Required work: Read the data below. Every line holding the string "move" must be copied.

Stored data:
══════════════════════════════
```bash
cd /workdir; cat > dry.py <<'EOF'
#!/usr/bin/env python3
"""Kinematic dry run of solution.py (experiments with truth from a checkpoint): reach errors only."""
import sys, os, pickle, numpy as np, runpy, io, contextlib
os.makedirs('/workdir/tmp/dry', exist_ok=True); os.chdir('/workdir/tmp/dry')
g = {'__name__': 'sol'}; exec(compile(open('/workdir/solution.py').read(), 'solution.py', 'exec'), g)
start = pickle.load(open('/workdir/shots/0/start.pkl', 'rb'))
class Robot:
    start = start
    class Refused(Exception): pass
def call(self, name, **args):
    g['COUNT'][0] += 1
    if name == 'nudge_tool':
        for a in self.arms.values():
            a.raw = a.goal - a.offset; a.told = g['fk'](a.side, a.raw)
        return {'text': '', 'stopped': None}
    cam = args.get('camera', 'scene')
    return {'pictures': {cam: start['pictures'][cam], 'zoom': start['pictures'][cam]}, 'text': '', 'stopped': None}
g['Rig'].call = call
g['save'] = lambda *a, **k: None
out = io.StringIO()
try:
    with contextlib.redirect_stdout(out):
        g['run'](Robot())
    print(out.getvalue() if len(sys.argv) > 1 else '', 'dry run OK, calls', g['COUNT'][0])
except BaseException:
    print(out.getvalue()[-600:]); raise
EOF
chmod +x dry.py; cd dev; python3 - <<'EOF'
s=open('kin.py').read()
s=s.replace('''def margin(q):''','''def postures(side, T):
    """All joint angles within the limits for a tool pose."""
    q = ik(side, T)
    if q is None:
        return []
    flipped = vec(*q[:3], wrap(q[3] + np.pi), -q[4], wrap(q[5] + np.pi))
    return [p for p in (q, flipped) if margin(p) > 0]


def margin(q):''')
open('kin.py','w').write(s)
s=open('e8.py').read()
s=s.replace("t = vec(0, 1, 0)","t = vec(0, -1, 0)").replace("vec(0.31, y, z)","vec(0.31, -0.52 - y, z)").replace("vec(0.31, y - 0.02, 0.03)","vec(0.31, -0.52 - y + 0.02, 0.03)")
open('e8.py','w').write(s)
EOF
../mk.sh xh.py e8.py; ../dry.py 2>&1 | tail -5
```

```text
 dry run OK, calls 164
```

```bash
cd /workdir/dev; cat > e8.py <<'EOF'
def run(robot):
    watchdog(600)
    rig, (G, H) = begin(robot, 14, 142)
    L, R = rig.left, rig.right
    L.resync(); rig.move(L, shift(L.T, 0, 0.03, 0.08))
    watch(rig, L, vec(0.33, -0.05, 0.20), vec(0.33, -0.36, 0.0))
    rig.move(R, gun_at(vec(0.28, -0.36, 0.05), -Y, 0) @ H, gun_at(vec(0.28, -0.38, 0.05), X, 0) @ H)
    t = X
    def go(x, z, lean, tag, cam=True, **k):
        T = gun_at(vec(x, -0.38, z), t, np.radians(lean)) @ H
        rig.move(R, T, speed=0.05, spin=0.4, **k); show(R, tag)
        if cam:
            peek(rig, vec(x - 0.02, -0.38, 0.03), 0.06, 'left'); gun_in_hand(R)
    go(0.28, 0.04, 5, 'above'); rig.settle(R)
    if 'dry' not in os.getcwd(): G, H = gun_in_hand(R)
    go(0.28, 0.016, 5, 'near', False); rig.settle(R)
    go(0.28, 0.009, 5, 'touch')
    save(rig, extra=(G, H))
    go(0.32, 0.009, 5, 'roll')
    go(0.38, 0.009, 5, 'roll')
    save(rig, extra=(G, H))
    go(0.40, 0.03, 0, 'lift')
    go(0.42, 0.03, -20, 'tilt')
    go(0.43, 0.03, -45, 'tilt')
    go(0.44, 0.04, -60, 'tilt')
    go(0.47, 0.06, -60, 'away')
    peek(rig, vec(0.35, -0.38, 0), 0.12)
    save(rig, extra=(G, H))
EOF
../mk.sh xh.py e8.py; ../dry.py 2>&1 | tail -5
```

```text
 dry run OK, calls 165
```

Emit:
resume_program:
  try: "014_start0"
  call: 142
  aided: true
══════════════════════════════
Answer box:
    L.resync(); rig.move(L, shift(L.T, 0, 0.03, 0.08))
    rig.move(R, gun_at(vec(0.28, -0.36, 0.05), -Y, 0) @ H, gun_at(vec(0.28, -0.38, 0.05), X, 0) @ H)
        rig.move(R, T, speed=0.05, spin=0.4, **k); show(R, tag)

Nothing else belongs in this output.